The analysis of post-transplant technical complications given in this paper showed a low incidence of hepatic artery thrombosis (1%), but a high rate of stricture of the biliary anastomosis on the graft (19%), obviously not related to the former occurrence. Variations of the local arterialization of the left hepatic duct could be hypothesized in order to explain the high incidence of biliary complications, in our series as well as others, including experiences with left split liver transplantation. It should be stressed that the bile duct stenoses were corrected by a surgical redo in the majority of the cases, and were not responsible for graft loss or patient death, except in one case associated with cholangitis due to vancomycin-resistant enterococcus.

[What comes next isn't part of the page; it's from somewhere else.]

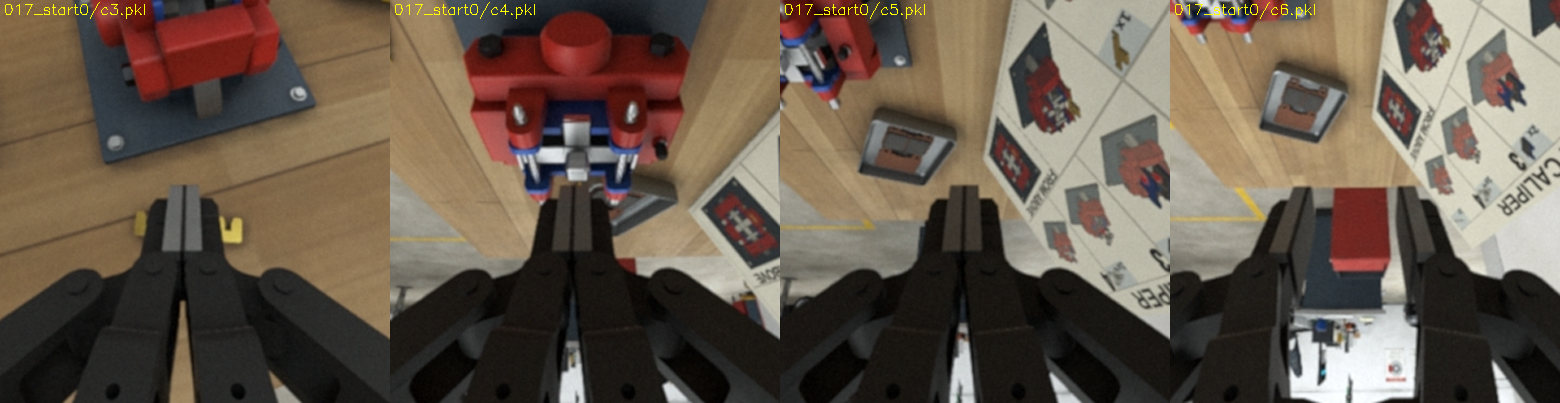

In conclusion, LRLT in pediatric recipients constitutes nowadays a validated procedure from the point of view of the living donors as well as of the children with chronic or acute liver diseases. It provides a valuable alternative to cadaveric LT, particularly in the current context of organ shortage.
Illustration of the concept of the technical alternatives allowing implantation of cadaveric reduced or split, or living donor liver graft from an adult donor into a pediatric recipient.

The picture taken during the anhepatic phase of a living donor liver transplantation shows the cirrhotic native liver of the recipient (biliary atresia) on the right, and the left lobe of the living related donor ready for implantation on the left. Size-match is satisfactory despite some discrepancy of graft shape.

Left segmental living donor liver allograft shortly after portal and arterial revascularization in the pediatric recipient.